In every reggae chant
stepping proud against Babylon
I hear a blue note

of lament, sweet requiem
for the countless dead,
skanking feet among shell,

coral, rainbow adze,
webbed feet, making as if

to lift, soar, fly into new days.

Shook Foil

I

The whole earth is filled with the love of God.
     In the backwoods, the green light
is startled by blossoming white petals,
     soft pathways for the praying bird
dipping into the nectar, darting in starts
     among the tangle of bush and trees.
My giddy walk through this speckled grotto
     is drunk with the slow mugginess
of a reggae bassline, finding its melody
     in the mellow of the soft earth’s breath.
I find the narrow stream like a dog sniffing,
     and dip my sweaty feet in the cool.
While sitting in this womb of space
     the salad romantic in me constructs a poem. This is all I
           can muster
     before the clatter of schoolchildren
searching for the crooks of guava branches
     startles all with their expletives and howls;
the trailing snot-faced child wailing perpetual—
     with ritual pauses for breath and pity.
In their wake I find the silver innards of discarded
      cigarette boxes, the anemic pale of tossed
condoms, the smashed brown sparkle of Red Stripe
     bottles, a mélange of bones and rotting fruit,
there in the sudden white light of noon.

II

      How quickly the grandeur fades into a poem,
how easily everything of reverie starts to crumble.
     I walk from the stream.
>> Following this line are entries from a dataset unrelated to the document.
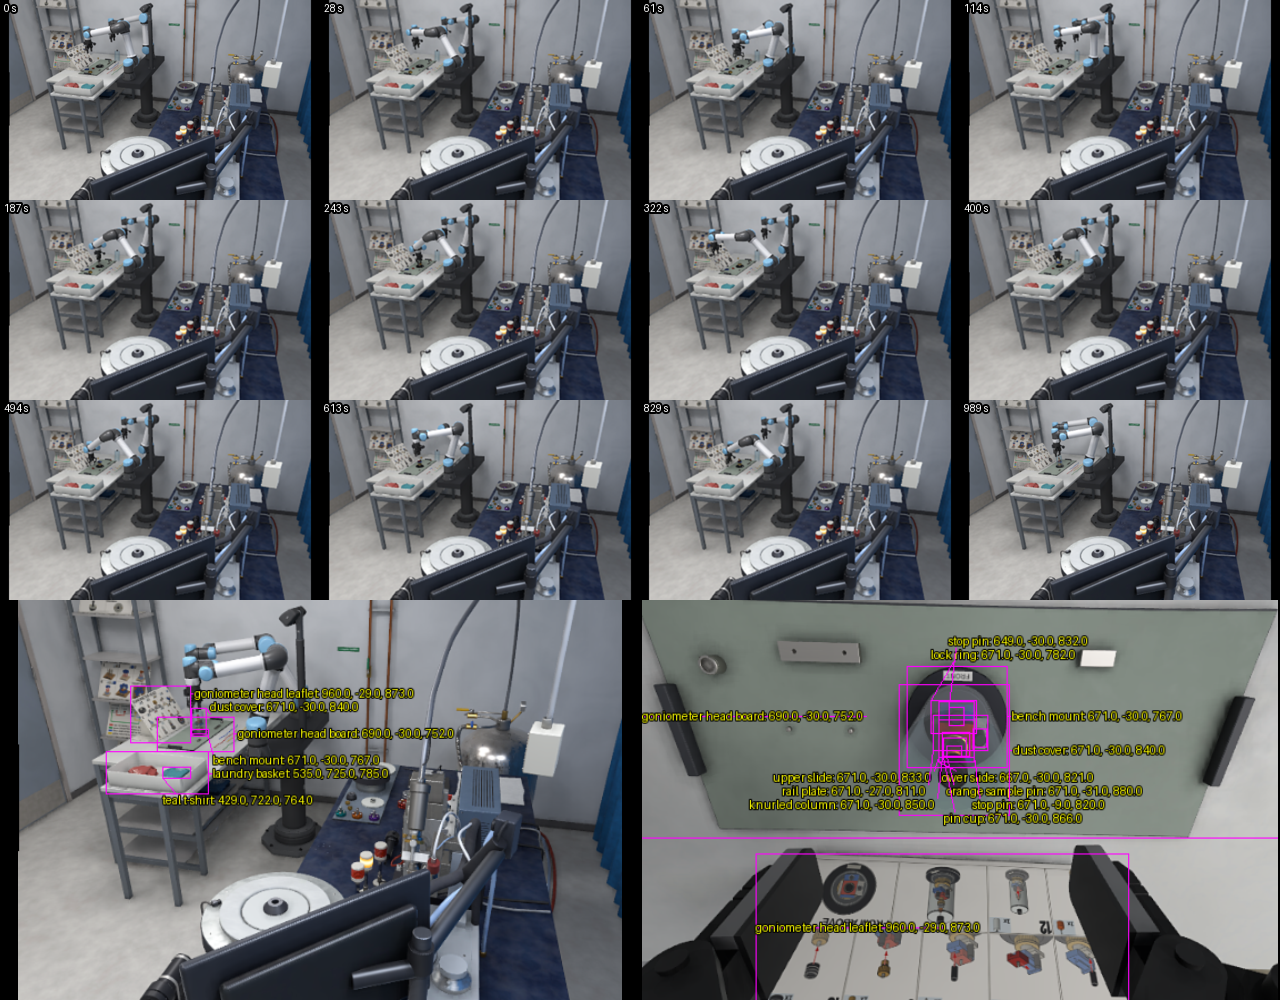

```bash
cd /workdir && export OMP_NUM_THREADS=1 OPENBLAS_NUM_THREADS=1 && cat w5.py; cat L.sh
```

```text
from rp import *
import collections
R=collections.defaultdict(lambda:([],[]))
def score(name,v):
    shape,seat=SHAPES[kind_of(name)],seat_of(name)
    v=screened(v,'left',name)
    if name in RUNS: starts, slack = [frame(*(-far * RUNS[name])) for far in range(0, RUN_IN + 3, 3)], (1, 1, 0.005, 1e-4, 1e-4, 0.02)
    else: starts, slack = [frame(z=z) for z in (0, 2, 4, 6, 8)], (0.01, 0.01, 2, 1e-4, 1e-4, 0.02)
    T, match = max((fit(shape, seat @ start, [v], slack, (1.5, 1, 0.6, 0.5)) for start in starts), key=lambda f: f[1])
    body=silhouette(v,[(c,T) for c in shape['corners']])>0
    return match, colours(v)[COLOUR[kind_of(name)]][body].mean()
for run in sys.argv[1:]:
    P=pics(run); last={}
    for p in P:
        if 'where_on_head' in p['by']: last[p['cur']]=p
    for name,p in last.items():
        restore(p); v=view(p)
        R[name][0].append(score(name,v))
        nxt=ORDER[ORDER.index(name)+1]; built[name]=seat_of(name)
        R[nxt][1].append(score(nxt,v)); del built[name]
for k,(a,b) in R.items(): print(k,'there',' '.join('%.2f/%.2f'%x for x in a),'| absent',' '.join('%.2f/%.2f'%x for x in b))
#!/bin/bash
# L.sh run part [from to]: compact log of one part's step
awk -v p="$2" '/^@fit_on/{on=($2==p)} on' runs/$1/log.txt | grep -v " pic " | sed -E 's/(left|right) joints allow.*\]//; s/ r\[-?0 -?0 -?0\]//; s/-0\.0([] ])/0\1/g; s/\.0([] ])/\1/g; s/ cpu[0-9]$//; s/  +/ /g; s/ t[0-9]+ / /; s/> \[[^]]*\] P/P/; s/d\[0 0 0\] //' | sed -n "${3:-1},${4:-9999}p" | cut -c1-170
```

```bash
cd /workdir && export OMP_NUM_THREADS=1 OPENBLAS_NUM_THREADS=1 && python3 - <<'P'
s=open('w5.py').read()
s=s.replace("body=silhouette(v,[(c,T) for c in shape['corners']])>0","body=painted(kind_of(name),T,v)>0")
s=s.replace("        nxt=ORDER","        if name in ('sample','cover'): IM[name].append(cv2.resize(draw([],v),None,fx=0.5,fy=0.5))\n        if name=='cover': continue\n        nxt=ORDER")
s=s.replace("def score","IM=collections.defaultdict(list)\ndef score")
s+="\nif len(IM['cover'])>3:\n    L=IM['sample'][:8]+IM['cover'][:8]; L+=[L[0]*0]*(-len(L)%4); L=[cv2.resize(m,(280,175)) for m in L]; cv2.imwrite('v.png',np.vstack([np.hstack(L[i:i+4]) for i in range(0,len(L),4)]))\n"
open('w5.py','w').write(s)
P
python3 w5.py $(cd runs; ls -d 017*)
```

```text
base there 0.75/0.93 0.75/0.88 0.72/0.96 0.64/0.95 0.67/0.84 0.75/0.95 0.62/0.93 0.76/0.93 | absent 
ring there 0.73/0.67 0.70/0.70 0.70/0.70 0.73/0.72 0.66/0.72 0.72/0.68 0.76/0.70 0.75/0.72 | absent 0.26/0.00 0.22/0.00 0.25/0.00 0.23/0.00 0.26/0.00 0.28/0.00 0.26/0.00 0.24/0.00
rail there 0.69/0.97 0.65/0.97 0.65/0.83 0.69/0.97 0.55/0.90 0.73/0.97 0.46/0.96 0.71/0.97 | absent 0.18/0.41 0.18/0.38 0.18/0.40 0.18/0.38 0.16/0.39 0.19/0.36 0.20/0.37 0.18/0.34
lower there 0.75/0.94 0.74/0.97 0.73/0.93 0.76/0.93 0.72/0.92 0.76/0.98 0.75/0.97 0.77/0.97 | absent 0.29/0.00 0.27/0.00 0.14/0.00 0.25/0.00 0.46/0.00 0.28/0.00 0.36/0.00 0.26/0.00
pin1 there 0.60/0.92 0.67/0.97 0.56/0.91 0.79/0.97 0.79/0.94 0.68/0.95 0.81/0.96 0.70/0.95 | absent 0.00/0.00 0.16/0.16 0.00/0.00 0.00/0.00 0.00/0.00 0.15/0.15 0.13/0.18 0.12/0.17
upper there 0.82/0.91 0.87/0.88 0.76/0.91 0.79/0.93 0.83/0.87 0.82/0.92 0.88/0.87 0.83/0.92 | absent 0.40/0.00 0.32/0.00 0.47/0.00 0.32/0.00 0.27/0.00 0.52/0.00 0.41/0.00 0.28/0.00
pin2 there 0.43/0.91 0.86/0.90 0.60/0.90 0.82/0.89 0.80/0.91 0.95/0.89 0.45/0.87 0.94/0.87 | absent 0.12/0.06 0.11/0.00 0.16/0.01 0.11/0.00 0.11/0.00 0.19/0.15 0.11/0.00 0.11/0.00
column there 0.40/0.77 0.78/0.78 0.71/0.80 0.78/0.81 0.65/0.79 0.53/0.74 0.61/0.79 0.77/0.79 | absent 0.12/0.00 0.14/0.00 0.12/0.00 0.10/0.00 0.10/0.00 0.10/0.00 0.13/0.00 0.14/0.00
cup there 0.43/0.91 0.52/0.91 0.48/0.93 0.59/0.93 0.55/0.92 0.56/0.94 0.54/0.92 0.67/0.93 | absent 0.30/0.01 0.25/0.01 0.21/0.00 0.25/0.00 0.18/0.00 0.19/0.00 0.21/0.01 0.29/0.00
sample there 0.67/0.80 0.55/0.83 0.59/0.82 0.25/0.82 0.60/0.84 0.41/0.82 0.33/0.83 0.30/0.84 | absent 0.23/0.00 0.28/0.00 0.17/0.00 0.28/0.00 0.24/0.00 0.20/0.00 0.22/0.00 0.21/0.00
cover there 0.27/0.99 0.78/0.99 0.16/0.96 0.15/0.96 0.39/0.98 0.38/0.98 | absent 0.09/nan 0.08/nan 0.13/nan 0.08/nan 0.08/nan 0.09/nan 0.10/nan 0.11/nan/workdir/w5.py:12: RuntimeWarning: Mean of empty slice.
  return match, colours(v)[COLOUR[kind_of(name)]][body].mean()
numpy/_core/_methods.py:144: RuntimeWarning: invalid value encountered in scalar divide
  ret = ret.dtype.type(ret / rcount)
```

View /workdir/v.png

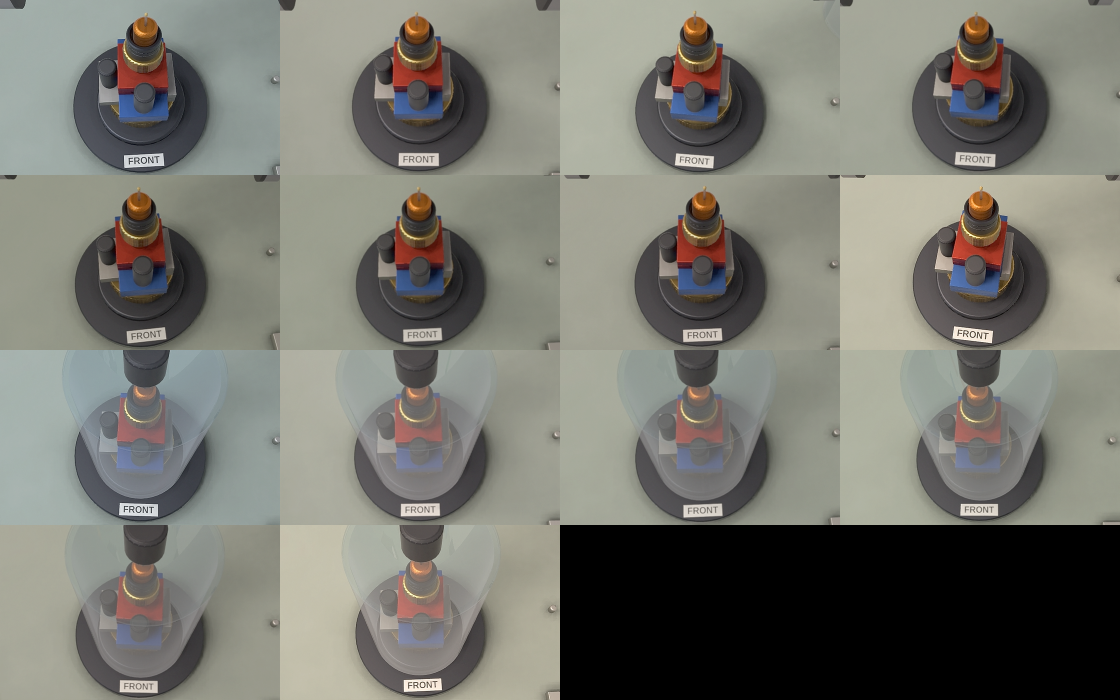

Within seconds
sweat soaks my neck and back; stones clog my shoes,
     flies prick my flaming face and ears,
bramble draws thin lines of blood on my arms.
     There is a surfeit of love hidden here;
at least this is the way faith asserts itself.
     I emerge from the valley of contradictions,
my heart beating with the effort, and stand looking
     over the banking, far into Kingston Harbor
and the blue into gray of the Caribbean Sea.
     I dream up a conceit for this journey
and with remarkable snugness it fits;
     this reggae sound: the bluesy mellow
of a stroll on soft, fecund earth, battling the crack
     of the cross-stick; the scratch of guitar,
the electronic manipulation of digital sound,
     and the plaintive wail of the grating voice.
With my eyes closed, I am drunk with the mellow,
     swimming, swimming among the green of better days;
and I rise from the pool of sound, slippery with
     the warm cling of music on my skin,
and enter the drier staleness of the road
     that leads to the waiting city of fluorescent lights.